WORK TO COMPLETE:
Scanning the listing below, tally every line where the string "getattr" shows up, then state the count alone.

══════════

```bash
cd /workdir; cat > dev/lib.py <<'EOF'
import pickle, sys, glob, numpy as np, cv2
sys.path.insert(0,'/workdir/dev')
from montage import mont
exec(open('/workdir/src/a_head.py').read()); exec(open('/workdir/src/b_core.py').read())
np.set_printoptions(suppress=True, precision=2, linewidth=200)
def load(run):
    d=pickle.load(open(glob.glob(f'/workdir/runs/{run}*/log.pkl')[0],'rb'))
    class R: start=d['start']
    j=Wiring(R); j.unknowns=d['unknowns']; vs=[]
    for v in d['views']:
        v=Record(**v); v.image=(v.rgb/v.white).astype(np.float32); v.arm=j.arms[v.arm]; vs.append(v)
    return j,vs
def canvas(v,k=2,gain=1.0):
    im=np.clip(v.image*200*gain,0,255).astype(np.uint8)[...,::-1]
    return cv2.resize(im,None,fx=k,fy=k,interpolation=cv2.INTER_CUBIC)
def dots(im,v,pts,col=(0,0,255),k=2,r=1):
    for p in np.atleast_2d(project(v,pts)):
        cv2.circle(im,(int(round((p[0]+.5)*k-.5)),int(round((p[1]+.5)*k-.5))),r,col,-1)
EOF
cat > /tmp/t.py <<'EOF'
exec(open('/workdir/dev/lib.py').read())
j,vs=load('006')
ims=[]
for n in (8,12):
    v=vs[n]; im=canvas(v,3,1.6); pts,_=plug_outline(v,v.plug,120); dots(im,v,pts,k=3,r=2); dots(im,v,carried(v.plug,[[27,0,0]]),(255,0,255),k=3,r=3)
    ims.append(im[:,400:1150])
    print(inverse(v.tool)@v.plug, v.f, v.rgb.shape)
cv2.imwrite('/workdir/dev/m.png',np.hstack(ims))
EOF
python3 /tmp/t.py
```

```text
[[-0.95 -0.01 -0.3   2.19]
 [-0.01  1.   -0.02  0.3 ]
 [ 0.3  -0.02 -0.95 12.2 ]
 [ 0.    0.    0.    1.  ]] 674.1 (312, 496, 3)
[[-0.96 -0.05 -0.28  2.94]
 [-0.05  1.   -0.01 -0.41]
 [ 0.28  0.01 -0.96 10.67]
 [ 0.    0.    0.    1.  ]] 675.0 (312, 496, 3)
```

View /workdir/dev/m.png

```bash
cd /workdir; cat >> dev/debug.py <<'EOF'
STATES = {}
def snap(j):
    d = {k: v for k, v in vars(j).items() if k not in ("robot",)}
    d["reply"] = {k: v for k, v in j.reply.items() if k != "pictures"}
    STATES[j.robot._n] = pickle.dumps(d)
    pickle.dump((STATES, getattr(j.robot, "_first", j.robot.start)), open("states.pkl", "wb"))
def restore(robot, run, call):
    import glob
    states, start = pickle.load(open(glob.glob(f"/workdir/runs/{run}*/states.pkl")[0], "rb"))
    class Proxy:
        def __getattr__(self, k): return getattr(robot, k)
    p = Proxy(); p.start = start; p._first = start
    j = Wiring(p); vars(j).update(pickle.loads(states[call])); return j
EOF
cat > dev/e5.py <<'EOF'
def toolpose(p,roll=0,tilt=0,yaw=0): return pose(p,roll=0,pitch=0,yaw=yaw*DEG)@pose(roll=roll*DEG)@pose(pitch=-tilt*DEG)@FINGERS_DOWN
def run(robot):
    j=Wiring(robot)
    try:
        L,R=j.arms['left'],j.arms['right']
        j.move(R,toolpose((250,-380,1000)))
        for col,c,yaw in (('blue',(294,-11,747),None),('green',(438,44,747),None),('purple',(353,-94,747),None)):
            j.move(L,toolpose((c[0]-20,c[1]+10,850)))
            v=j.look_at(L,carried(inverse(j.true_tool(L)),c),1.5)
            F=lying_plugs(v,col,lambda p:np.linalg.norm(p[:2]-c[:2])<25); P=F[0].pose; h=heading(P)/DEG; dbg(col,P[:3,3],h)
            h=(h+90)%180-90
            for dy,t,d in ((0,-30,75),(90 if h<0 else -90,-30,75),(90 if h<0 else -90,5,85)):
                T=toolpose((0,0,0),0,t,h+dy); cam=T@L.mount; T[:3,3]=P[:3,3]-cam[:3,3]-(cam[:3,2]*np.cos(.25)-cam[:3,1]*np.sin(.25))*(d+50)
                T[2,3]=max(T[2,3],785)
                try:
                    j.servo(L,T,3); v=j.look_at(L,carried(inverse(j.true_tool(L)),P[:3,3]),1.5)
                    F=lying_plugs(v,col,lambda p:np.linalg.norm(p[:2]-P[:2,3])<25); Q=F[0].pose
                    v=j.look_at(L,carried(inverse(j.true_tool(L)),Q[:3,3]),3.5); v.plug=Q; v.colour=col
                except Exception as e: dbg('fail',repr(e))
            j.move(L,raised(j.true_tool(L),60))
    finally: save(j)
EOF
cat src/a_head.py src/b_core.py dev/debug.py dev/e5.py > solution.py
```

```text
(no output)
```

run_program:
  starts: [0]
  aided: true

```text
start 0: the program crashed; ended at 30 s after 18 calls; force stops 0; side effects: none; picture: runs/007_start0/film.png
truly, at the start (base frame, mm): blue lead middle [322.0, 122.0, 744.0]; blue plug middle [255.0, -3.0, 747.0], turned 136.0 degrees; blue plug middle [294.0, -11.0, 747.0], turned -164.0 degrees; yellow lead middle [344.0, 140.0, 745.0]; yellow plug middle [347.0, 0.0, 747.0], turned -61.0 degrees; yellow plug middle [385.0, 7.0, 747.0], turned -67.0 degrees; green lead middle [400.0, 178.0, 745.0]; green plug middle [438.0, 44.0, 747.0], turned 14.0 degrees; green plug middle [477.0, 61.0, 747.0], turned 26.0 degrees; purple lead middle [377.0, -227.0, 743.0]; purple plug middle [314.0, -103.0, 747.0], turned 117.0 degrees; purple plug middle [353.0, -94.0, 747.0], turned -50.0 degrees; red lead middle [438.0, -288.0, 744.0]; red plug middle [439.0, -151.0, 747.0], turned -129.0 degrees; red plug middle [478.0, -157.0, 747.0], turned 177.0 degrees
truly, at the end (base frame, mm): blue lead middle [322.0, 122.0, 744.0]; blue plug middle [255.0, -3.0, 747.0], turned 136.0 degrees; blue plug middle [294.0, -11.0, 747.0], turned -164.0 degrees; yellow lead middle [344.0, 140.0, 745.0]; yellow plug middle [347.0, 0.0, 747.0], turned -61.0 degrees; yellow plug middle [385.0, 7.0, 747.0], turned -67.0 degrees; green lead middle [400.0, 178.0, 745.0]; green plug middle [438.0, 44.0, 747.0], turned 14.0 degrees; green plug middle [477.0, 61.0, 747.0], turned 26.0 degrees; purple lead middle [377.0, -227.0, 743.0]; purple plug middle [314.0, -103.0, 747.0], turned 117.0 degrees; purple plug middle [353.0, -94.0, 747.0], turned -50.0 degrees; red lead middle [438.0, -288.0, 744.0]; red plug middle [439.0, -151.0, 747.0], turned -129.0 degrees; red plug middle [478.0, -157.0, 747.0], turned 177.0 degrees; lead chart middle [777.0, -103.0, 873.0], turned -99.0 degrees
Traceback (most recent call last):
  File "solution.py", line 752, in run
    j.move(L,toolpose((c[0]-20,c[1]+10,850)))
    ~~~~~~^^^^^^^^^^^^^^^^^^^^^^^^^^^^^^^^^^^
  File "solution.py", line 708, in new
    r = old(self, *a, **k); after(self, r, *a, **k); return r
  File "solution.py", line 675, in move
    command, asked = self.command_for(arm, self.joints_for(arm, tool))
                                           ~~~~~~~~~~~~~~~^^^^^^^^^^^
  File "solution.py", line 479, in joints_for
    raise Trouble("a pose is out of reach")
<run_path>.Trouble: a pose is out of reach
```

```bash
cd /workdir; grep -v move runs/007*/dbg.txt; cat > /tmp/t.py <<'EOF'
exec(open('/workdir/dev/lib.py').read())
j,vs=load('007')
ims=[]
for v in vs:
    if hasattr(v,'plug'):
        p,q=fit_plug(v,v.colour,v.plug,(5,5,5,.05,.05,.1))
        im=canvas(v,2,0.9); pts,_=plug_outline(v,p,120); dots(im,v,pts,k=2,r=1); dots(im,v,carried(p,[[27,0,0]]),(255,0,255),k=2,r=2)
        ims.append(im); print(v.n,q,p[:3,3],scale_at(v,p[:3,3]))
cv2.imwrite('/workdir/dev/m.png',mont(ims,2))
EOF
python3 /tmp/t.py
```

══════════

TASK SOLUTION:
2